The guard’s eyes narrow, and his hand goes to his gun. Cole’s heart thump-thumps in his chest, and he’s washed over with a cold fear.
“Never mind, Peters,” a voice calls.
Cole turns to see a man in a white button-down shirt, sleeves rolled up to his elbow, and a stern expression walking toward them. “Mr. Hart has an explanation, I’m certain.”
Cole says, “It’s a rock. Nothing else. It’s important to me. That’s all.”
He stands tall, ignoring the rush of adrenaline in his veins, trying to play it cool, because he almost blew it. And over what? A rock? Damon is what matters. The rock is dispensable now.
Cole swallows. “Just a rock. It was a gift from someone I love. Someone who died.”
“We all have things like that, right, Peters?” the man says. “Warden Madison,” he says to Cole, sticking out his hand. “Now, I believe we have some business to take care of?”

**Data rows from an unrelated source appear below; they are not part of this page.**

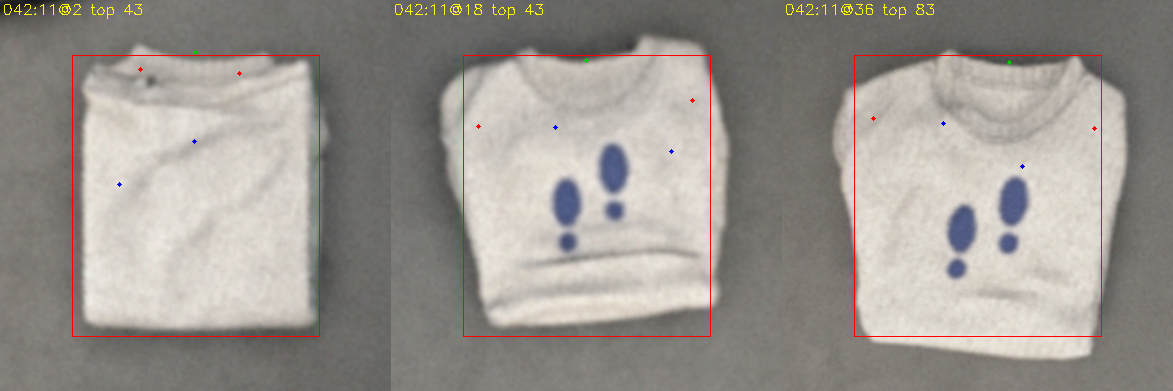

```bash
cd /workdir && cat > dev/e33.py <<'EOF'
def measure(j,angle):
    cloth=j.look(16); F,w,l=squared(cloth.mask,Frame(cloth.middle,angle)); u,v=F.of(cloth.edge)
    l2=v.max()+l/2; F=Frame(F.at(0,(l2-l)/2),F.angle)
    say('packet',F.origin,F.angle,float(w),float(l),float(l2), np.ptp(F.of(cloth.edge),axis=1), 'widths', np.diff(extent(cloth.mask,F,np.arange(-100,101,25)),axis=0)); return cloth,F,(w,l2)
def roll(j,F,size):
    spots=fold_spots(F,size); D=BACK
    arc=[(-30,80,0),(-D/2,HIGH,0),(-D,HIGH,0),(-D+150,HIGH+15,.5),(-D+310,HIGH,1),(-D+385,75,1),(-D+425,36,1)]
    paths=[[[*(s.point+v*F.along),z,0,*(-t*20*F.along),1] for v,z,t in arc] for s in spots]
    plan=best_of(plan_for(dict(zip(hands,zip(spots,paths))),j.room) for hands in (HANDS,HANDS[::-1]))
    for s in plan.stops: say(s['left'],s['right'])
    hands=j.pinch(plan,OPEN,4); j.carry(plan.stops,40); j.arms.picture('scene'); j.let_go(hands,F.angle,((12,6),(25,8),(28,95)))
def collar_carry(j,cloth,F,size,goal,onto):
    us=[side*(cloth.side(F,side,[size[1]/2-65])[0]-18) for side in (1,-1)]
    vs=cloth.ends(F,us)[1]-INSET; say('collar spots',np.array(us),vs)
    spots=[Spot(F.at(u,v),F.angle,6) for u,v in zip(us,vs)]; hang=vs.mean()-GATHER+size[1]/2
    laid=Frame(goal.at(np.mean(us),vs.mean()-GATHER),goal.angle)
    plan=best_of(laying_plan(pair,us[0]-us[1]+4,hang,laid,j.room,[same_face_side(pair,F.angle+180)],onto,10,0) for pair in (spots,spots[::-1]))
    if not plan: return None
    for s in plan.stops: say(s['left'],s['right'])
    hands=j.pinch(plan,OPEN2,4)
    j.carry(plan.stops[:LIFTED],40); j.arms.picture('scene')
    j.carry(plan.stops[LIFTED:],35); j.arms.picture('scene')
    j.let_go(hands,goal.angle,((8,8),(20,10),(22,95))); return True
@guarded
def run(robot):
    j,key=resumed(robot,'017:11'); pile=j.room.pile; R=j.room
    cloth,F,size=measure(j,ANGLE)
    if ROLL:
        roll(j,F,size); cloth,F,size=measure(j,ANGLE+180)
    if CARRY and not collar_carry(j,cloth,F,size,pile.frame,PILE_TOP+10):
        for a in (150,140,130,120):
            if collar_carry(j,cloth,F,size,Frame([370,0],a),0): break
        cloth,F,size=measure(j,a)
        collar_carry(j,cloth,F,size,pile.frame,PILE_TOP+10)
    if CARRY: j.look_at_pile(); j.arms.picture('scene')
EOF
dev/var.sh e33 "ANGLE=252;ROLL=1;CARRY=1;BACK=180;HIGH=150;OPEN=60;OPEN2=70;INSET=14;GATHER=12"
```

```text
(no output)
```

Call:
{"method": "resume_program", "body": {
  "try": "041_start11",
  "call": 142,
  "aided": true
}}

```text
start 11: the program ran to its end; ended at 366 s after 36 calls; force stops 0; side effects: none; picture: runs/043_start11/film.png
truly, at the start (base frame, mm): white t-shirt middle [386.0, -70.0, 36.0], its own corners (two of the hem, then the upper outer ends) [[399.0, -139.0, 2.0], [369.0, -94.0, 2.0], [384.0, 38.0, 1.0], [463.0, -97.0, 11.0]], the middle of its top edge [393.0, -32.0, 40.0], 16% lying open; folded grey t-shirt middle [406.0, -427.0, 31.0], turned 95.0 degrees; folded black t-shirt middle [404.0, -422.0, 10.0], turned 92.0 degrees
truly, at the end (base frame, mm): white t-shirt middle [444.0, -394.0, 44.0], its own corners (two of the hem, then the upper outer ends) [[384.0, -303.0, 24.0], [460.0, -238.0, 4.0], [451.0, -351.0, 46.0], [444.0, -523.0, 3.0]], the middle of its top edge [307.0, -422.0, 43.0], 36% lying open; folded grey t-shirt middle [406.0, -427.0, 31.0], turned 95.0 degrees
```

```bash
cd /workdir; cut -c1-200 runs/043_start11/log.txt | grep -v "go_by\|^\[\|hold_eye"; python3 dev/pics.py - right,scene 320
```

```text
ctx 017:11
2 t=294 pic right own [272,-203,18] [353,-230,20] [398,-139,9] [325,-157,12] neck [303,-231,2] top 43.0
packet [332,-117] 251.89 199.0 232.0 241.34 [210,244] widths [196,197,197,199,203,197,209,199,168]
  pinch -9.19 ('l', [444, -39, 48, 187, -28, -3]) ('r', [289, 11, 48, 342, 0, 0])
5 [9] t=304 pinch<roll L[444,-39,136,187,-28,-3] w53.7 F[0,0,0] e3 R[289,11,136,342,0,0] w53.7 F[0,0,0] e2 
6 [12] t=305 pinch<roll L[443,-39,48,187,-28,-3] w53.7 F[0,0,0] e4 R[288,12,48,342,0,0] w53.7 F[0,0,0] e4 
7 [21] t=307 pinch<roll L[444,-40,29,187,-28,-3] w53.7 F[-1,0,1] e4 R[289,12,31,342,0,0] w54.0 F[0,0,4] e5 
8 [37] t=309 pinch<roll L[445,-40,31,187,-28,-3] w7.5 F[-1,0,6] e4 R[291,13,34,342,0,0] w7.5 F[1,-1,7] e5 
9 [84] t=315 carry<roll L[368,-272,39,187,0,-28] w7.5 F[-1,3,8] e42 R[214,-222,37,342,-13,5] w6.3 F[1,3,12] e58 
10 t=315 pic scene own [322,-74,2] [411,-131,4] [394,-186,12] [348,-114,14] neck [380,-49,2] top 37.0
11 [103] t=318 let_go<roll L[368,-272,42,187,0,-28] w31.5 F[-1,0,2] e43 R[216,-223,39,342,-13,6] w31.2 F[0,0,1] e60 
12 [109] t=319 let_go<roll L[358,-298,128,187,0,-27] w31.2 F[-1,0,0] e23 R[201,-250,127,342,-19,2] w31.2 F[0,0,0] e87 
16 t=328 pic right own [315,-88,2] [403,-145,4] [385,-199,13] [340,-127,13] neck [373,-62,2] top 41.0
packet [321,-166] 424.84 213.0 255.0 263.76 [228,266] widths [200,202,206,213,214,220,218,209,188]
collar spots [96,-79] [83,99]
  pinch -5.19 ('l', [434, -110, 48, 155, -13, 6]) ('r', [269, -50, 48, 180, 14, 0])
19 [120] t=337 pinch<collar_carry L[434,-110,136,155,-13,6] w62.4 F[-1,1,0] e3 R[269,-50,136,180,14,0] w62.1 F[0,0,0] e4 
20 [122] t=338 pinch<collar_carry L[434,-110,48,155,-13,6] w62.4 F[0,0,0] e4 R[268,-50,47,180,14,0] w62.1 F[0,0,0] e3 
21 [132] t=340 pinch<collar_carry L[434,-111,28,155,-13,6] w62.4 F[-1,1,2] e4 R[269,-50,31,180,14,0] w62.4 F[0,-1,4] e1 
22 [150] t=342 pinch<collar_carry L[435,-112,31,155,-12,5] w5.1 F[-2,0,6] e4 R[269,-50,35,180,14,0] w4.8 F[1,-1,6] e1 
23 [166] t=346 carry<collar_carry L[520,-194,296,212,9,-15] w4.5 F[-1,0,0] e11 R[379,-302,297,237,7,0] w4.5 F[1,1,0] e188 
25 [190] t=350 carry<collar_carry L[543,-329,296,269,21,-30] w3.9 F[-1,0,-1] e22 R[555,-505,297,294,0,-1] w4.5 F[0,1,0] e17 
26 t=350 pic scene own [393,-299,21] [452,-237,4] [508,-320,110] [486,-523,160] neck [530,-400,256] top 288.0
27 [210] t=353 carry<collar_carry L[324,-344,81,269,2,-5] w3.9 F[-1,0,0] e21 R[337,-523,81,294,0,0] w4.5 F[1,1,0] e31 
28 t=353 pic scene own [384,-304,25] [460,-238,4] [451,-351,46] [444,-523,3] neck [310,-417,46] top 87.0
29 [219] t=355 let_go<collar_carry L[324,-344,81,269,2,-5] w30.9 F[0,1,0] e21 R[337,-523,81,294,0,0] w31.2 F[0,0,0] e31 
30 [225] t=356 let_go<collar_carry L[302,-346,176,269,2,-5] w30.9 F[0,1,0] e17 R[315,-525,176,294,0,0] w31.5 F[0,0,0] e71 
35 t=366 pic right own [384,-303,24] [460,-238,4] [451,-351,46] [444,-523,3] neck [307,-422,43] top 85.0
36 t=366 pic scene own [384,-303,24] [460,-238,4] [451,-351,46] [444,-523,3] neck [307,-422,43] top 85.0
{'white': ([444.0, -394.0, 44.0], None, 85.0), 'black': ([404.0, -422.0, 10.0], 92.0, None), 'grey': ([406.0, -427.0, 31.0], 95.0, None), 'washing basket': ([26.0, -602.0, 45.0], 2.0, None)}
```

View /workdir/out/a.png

Cole nods and takes the rock back from the guard. It feels different. Not the same. And when he puts it back in his coat pocket, he knows he doesn’t need it anymore. If he has to, he can let it go. He has Damon’s heart to care for instead.
The room the warden has chosen is close to the main office, and Warden Madison says that he’ll bring Grandpa in shortly. Cole supposes the room might be bugged and there are any number of other dangerous possibilities. But the warden seems to have a healthy respect for the money Cole has plied him with, making it clear in a scraping way that he has always endeavors to make Grandpa’s life here as easy as possible. He says it as though Cole is going to mete out some payback or declare a vendetta if he hasn’t seen to that. Cole lets Warden Madison believe he has that kind of power. Besides, after today, he will.
The room is small. There are no windows and there’s only one door. The table in front of him is gray metal, and the chair is incredibly uncomfortable, but Cole relishes the pain in his ass, closing his eyes to think of Damon’s face when he comes, of the heat in his eyes, and the low, slithering hotness of his voice.
Cole doesn’t have to wait long. He opens his eyes as the door slides and Grandpa is led in.